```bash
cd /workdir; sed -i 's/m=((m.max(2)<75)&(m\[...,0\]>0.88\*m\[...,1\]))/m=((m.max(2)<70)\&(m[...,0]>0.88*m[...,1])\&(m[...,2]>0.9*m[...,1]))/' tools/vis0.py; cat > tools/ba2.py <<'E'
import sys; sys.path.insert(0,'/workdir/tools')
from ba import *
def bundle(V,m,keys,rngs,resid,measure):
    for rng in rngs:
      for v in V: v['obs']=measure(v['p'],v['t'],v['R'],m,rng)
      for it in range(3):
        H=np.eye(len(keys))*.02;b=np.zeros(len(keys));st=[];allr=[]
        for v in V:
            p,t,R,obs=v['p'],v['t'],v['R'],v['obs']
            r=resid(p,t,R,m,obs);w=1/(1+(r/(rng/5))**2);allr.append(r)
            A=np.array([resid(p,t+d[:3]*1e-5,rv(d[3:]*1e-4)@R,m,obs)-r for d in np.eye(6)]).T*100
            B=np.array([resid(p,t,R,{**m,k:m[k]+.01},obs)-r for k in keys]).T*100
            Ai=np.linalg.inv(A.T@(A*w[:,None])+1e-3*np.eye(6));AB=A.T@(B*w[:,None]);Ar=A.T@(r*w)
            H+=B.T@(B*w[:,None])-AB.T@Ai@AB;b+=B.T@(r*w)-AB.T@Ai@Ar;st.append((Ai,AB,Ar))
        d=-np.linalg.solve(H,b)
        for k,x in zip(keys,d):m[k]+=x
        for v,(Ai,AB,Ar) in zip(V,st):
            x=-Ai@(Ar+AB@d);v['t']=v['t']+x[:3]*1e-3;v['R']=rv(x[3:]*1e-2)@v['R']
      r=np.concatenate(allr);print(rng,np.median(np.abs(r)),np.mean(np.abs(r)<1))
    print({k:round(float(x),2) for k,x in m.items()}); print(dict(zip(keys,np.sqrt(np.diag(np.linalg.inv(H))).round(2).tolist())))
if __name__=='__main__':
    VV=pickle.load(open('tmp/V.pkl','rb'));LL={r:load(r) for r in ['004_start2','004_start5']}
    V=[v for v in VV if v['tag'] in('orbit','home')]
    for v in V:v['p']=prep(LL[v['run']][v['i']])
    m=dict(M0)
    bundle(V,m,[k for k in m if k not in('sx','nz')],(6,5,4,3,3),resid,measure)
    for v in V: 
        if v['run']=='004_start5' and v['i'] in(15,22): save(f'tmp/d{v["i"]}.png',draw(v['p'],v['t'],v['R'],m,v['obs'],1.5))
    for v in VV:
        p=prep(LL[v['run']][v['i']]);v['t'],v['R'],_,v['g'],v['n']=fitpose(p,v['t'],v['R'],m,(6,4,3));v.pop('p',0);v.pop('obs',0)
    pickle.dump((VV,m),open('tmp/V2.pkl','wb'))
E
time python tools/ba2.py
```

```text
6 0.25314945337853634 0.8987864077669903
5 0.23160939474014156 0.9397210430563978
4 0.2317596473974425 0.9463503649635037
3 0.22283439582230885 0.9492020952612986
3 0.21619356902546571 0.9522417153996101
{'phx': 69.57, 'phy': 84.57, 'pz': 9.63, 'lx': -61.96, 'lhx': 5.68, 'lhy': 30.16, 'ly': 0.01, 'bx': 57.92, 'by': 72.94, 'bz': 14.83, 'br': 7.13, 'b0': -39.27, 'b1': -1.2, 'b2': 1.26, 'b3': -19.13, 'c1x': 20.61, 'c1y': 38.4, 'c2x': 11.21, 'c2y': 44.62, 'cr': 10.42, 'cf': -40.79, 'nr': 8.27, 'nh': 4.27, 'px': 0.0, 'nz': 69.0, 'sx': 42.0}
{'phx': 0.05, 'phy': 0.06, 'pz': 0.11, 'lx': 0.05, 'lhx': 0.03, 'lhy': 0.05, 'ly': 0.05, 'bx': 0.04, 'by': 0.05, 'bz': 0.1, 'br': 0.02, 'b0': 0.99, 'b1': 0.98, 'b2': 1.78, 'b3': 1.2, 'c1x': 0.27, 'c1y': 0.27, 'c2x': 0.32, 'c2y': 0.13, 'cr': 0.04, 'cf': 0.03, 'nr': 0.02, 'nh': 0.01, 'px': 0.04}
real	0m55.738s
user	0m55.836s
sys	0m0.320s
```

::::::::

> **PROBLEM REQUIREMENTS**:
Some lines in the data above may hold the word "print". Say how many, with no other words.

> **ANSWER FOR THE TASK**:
2